U.S. Silica Holdings Inc. announced revenue of $442.2 million for the first quarter of 2023, an increase of 7% compared with $412.9 million in the fourth quarter of 2022; and an increase of 45% when compared with the first quarter of 2022. Net income of $44.6 million for the first quarter of 2023 represents an increase of 41% compared with $31.6 million in the fourth quarter of 2022 and increased significantly when compared with a net loss of $8.4 million in the first quarter of 2022.
Overall tons sold of 4.934 million for the first quarter of 2023 increased 7% compared with 4.606 million tons sold in the fourth quarter of 2022 and increased 19% when compared with the first quarter of 2022.

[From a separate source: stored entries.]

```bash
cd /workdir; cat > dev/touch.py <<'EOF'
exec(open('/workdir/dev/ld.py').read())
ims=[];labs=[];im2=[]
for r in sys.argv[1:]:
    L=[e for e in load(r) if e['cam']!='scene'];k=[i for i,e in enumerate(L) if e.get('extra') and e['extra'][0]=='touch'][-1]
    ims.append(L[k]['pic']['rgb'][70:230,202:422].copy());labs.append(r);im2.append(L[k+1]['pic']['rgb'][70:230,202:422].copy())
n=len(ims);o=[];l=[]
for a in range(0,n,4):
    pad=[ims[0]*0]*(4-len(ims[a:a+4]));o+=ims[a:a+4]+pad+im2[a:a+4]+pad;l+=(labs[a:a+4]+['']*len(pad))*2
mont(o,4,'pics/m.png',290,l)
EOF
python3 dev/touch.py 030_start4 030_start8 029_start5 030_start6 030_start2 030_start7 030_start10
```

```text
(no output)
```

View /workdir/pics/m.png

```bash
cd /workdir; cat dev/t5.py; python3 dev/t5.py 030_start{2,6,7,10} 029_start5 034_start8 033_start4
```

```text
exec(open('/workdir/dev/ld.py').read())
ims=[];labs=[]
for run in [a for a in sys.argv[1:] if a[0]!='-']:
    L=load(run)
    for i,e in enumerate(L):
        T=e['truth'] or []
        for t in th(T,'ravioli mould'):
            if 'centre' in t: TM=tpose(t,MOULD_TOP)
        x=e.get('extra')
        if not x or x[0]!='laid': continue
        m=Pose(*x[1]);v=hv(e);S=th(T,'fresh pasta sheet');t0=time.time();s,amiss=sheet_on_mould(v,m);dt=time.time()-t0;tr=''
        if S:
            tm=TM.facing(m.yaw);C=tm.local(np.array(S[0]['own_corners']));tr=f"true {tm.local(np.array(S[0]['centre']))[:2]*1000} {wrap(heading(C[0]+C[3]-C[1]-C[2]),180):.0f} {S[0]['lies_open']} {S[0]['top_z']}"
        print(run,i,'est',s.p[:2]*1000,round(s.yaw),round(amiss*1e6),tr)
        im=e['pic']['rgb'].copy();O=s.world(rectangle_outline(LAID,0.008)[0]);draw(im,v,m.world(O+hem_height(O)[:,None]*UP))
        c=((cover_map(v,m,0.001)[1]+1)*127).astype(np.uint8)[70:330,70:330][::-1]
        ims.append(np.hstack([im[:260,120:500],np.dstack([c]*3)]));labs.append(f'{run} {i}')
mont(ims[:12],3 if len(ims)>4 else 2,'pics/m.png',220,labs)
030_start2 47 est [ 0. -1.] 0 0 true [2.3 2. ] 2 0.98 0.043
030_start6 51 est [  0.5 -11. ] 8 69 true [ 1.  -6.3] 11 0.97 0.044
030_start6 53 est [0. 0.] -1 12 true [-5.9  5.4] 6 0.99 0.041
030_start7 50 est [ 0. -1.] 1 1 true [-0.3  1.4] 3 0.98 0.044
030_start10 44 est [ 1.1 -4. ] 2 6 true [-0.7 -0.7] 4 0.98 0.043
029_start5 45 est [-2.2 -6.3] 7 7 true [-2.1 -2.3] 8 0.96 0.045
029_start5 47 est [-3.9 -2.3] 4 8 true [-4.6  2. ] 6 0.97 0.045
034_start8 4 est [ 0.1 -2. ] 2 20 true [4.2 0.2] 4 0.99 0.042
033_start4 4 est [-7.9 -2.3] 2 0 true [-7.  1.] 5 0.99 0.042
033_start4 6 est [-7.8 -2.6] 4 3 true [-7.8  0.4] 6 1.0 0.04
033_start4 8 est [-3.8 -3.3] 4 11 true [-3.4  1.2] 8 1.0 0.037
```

Bryan Shinn, chief executive officer, commented, “We delivered exceptional results in the first quarter, reporting record Adjusted EBITDA and the highest level of total contribution margin dollars since 2018. Customer demand in our Oil and Gas segment remained robust and we improved pricing and expanded margins. Our Industrial and Specialty Products segment profitability increased 13% on a year-over-year basis through price increases and greater sales of higher-margin products. We also successfully entered into a new $1.1 billion Credit Agreement in the first quarter and concurrently extinguished $109 million of debt, further strengthening our balance sheet.
“We expect to remain effectively sold out for sand proppant in 2023 supported by robust contractual commitments at 84% of production capacity,” Shinn continued. “Our SandBox last mile logistics offering is also in strong demand and poised for another year of record profitability. In our Industrial and Specialty Products segment, we are commercializing new products, realizing benefits from structural cost reductions and price increases and continuing to sign favorable long-term contracts.
“Based on the strength of our business so far this year, coupled with the visibility provided by our customer contracts and market feedback, we are raising our guidance and now expect 2023 company Adjusted EBITDA to increase 25% to 30% sequentially with associated free cash flow generation in excess of $200 million,” Shinn concluded.